Domenica ricorre il 35° anniversario del sacrificio di Rosario Livatino in quella scarpata della SS 640 Agrigento-Caltanissetta in cui aveva cercato un disperato tentativo di fuga. 

In quella scarpata, quel giorno, il 21 settembre 1990, quale sostituto in servizio presso la procura della Repubblica di Caltanissetta, dovetti scendere e sollevare con la mano tremante il lenzuolo che pietosamente copriva il volto di Rosario.

Nella copertina interna di uno dei libri che mi sono più cari e che custodisco nella mia libreria, Apologia di Socrate di Platone (ed. Bompiani, a cura di Giovanni Reale), è riportata una profonda riflessione del grande scrittore e filosofo Albert Camus: «Perché un pensiero cambi il mondo, bisogna che cambi prima la vita di colui che lo esprime. Che cambi in esempio»[1].

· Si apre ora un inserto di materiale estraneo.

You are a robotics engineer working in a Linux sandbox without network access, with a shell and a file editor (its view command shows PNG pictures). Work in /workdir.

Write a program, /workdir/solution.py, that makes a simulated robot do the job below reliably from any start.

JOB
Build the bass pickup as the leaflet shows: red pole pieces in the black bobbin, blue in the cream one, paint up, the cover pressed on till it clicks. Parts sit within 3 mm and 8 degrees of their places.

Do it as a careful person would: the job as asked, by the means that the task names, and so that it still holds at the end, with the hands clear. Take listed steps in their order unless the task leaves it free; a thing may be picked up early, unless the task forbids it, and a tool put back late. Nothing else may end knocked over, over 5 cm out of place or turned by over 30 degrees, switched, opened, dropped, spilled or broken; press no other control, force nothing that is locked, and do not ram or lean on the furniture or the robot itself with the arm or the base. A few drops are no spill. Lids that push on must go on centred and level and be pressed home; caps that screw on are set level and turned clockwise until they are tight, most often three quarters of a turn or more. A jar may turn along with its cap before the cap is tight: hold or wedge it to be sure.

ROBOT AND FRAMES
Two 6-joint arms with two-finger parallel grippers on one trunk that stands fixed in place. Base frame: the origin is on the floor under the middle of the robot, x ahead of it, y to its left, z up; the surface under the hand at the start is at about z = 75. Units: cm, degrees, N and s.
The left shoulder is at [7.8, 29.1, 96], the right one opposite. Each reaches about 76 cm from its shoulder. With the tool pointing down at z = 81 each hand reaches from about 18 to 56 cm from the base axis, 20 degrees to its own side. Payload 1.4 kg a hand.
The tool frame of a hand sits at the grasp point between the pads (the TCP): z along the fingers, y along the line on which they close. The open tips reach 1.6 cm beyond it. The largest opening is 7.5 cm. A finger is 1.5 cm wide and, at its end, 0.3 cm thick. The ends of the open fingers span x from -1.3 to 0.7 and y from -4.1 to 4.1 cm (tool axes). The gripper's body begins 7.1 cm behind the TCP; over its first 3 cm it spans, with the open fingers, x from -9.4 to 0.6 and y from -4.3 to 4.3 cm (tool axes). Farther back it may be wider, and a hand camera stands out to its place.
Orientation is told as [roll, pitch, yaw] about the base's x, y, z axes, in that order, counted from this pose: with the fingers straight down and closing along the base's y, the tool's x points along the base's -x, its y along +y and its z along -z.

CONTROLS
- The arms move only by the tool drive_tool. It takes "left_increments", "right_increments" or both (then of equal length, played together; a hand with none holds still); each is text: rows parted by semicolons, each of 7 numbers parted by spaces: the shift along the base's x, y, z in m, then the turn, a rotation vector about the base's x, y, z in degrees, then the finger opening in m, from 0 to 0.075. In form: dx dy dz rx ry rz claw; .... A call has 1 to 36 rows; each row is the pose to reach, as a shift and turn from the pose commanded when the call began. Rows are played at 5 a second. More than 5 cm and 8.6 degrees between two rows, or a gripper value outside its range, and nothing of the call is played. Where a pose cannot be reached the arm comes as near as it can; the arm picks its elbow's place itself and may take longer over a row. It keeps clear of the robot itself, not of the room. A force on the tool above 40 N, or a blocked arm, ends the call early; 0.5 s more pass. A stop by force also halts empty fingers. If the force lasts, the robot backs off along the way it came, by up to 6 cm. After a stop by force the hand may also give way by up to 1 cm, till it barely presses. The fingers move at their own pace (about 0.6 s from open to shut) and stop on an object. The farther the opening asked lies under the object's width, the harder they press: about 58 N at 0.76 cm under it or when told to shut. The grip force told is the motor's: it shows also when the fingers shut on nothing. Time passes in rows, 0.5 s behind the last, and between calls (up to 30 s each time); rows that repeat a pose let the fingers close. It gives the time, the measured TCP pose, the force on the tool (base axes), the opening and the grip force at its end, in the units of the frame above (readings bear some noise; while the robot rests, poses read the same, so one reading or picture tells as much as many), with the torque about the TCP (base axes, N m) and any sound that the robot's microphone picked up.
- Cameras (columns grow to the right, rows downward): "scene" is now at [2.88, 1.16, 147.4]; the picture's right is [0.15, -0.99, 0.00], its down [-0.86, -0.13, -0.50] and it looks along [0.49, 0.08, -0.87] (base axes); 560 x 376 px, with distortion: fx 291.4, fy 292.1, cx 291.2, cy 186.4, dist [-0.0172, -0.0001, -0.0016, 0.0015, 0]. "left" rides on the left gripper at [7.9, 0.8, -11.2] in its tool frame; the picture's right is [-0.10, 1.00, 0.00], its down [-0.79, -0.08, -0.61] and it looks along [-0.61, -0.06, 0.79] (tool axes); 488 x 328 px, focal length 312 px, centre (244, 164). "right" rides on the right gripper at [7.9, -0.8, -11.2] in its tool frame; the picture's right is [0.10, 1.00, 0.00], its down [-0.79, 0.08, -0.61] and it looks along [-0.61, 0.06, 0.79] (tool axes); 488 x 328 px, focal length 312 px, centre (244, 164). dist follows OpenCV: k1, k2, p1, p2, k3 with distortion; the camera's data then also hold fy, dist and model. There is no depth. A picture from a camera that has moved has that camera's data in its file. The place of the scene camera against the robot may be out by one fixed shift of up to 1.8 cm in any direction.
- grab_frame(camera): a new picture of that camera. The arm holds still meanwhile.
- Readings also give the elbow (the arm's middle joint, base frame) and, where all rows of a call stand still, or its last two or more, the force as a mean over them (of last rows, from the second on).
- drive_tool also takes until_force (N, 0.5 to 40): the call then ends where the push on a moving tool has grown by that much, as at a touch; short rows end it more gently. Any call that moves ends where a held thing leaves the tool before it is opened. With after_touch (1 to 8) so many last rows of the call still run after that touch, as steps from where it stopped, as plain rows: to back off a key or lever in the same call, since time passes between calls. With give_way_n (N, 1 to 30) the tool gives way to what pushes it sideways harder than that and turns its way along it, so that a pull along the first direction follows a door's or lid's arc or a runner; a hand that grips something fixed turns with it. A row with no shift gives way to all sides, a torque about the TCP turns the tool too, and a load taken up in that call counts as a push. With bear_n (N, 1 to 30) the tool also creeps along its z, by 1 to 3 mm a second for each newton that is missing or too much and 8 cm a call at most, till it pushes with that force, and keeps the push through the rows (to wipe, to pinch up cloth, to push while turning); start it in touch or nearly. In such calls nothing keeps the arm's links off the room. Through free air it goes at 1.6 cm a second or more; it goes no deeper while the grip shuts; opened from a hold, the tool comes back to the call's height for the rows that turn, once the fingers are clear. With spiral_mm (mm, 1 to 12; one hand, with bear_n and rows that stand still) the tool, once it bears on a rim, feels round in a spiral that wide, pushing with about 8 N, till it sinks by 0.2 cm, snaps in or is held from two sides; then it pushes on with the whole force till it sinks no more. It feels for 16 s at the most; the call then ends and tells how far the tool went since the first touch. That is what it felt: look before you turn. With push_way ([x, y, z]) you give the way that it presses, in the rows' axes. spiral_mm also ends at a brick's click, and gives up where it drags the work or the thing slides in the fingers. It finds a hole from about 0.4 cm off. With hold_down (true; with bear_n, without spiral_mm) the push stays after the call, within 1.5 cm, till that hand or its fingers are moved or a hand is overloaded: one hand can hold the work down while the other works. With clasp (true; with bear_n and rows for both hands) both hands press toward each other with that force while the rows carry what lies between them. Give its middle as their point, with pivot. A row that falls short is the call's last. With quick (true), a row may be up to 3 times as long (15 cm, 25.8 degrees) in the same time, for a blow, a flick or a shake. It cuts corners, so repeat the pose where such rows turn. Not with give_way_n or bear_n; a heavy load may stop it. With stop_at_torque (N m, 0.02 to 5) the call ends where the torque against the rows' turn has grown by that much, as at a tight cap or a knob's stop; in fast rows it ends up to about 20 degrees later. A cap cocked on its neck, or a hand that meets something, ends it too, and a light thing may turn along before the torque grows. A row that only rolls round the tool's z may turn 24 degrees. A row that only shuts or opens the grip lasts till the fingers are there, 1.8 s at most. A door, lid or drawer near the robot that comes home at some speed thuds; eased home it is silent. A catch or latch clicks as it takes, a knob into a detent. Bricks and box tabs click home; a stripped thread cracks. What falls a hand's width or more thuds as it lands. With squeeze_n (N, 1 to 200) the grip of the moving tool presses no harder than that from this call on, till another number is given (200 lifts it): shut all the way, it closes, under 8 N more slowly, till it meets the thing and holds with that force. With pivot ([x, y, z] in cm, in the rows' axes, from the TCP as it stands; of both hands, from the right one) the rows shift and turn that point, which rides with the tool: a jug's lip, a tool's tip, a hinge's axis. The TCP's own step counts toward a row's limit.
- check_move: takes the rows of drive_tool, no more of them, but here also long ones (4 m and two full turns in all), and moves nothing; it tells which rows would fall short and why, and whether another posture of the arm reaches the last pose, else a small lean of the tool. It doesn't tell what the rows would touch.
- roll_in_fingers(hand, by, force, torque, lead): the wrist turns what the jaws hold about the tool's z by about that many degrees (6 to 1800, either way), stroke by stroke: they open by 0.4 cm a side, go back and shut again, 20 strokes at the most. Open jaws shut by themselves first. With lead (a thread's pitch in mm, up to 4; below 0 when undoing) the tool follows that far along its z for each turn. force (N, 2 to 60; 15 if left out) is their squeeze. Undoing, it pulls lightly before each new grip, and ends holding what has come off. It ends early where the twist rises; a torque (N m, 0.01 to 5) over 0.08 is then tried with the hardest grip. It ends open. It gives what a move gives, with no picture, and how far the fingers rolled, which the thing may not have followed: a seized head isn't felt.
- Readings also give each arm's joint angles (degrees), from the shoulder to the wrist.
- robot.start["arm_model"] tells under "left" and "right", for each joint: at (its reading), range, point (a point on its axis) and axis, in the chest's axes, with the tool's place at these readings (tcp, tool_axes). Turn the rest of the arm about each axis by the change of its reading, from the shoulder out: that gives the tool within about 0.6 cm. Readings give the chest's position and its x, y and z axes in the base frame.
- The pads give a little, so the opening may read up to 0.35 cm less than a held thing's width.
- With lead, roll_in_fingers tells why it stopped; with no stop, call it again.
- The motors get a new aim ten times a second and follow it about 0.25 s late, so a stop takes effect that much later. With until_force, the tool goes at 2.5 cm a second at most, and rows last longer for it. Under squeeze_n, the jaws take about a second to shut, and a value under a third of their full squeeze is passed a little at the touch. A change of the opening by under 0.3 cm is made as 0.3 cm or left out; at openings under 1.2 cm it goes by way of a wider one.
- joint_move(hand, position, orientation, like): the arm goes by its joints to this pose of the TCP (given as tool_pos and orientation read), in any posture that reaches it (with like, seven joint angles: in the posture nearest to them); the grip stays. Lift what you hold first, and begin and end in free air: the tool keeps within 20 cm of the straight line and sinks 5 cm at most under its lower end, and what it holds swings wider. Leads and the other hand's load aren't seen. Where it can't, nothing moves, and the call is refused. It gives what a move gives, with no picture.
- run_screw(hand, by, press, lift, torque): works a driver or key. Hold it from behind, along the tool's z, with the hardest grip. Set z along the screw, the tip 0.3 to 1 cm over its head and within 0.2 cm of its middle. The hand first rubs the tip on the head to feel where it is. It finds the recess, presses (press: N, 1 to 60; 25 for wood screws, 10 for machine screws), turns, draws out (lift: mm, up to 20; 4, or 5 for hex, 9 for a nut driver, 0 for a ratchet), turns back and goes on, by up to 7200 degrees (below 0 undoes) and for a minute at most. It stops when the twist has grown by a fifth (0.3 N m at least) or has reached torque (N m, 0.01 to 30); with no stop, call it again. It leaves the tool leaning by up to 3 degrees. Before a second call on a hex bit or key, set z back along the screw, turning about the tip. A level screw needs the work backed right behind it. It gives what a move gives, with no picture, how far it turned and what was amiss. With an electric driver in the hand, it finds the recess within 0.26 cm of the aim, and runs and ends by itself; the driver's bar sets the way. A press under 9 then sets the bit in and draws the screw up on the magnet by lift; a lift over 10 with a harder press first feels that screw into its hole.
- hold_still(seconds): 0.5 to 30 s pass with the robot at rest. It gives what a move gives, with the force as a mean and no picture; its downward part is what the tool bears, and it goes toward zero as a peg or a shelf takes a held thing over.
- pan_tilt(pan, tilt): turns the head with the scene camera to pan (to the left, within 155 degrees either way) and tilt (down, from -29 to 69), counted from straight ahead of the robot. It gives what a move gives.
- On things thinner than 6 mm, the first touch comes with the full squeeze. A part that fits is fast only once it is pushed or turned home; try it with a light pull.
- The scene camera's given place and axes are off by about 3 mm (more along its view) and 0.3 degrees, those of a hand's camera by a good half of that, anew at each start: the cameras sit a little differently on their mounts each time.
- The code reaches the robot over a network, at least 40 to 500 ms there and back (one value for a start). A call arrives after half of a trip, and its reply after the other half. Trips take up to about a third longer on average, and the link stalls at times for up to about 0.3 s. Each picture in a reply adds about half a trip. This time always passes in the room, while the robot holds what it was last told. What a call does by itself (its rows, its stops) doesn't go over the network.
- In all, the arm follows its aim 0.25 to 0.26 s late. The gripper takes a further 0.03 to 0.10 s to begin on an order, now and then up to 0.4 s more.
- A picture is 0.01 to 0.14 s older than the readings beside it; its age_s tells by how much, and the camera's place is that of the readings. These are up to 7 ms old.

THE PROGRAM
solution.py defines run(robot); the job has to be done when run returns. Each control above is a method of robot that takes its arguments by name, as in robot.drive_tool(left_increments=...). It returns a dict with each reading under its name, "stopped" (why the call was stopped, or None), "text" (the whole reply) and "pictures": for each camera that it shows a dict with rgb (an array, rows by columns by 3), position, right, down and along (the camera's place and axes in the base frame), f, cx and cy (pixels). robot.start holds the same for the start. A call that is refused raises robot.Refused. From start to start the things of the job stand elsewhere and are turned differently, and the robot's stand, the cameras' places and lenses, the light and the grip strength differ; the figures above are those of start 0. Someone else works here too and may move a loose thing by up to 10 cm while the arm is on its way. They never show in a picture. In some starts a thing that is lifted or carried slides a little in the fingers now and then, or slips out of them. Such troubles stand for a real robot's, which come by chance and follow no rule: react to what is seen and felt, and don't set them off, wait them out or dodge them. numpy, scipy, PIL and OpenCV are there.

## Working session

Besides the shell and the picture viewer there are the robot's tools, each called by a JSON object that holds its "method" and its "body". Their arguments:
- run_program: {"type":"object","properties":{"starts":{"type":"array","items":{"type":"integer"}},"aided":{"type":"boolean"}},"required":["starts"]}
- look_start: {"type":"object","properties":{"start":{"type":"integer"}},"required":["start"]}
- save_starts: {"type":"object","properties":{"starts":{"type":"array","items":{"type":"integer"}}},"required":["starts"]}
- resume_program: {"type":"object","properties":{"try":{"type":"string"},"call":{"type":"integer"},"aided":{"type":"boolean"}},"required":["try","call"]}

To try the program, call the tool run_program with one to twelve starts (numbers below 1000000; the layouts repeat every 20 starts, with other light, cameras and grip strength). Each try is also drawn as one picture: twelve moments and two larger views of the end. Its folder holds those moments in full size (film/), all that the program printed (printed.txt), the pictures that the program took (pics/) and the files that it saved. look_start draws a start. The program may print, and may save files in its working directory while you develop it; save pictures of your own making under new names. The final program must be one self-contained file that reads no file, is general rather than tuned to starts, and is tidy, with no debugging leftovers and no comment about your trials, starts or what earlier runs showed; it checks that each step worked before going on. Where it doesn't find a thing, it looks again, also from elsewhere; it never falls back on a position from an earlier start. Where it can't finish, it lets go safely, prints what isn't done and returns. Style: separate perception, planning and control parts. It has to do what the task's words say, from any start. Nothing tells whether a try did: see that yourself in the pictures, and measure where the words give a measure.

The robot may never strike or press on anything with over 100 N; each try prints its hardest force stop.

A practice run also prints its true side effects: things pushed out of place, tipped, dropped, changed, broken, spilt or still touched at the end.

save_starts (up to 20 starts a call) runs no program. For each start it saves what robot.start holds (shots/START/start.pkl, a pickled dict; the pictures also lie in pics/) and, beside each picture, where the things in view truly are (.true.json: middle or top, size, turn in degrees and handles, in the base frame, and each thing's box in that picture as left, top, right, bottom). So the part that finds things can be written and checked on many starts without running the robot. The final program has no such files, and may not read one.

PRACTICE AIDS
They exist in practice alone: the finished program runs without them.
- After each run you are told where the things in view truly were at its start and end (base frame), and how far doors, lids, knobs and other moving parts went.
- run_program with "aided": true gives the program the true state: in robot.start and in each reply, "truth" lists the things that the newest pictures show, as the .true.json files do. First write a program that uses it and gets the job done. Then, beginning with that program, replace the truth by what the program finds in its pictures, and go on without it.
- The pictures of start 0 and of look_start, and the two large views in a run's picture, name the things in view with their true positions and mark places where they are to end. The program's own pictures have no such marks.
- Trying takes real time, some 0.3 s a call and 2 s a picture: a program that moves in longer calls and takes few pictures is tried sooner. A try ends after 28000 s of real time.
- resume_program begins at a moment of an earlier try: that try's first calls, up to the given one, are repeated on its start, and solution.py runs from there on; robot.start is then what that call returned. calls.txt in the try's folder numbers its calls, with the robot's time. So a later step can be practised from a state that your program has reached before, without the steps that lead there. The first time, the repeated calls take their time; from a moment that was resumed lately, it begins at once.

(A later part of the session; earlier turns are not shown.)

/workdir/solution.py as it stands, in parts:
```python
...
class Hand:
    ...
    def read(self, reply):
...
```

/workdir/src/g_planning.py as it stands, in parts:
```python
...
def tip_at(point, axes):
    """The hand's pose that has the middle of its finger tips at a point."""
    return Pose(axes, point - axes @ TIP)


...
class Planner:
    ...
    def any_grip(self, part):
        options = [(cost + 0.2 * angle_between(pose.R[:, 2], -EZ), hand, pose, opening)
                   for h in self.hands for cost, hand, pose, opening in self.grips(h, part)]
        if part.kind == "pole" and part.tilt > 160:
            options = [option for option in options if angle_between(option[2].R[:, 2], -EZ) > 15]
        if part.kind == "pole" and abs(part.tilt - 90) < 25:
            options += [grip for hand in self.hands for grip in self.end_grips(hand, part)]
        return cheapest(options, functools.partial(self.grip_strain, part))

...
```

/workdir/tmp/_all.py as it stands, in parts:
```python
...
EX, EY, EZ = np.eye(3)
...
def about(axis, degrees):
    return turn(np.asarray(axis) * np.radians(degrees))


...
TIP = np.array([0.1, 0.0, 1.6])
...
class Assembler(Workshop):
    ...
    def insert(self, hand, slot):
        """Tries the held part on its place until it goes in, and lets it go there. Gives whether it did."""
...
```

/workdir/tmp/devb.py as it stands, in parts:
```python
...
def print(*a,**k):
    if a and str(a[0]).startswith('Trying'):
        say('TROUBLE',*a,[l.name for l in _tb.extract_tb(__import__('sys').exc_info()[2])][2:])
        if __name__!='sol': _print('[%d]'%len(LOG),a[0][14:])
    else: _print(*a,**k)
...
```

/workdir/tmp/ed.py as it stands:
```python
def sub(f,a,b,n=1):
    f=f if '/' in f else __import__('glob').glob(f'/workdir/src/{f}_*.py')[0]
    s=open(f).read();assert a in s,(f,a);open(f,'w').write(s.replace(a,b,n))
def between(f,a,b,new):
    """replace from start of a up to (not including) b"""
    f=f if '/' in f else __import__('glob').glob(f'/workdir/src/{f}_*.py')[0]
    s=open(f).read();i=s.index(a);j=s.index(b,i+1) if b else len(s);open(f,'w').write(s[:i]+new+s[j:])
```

Io vorrei sottolineare solo due aspetti della statura morale di Rosario Livatino.

Il primo è la sua straordinaria coerenza, tanto nella vita privata come in quella pubblica, tra i valori e i principi nei quali credeva e che aveva esposto in alcuni rari momenti in cui aveva avuto l’opportunità di esprimere pubblicamente il suo pensiero, ed il concreto modo di interpretare sia il suo ruolo istituzionale, sia la normale quotidianità di una vita vissuta cristianamente. 

Per questo ho richiamato il pensiero di Albert Camus sulla esigenza di coerenza, perché Livatino, in quanto credibile, con il suo esempio può dare un contributo per un mondo migliore. 

Il secondo aspetto riguarda il suo modo di intendere la propria funzione che egli opportunamente indicava con l’espressione «rendere giustizia»[2] che, a mio avviso, esprime qualcosa di più alto, di più profondamente interiore che il semplice “amministrare giustizia”, che nella sua accezione un po' burocratica non è in grado di esprimere quell’intimo rapporto con Dio del magistrato credente o con il corpo sociale per il magistrato non credente. 

Questo rendere giustizia era per Rosario Livatino non solo un momento di altissimo contenuto etico ma, per un profondo credente come lui, anche «un atto di amore verso la persona giudicata» ed in questa prospettiva intrinsecamente ed autenticamente cristiana il pensiero di Rosario Livatino non può non evocare l’etica della libertà come responsabilità di Emmanuel Levinas, per il quale il volto dell’altro ci rivolge un appello al quale non possiamo sottrarci, un appello che ci chiama a prenderci cura della sua esistenza.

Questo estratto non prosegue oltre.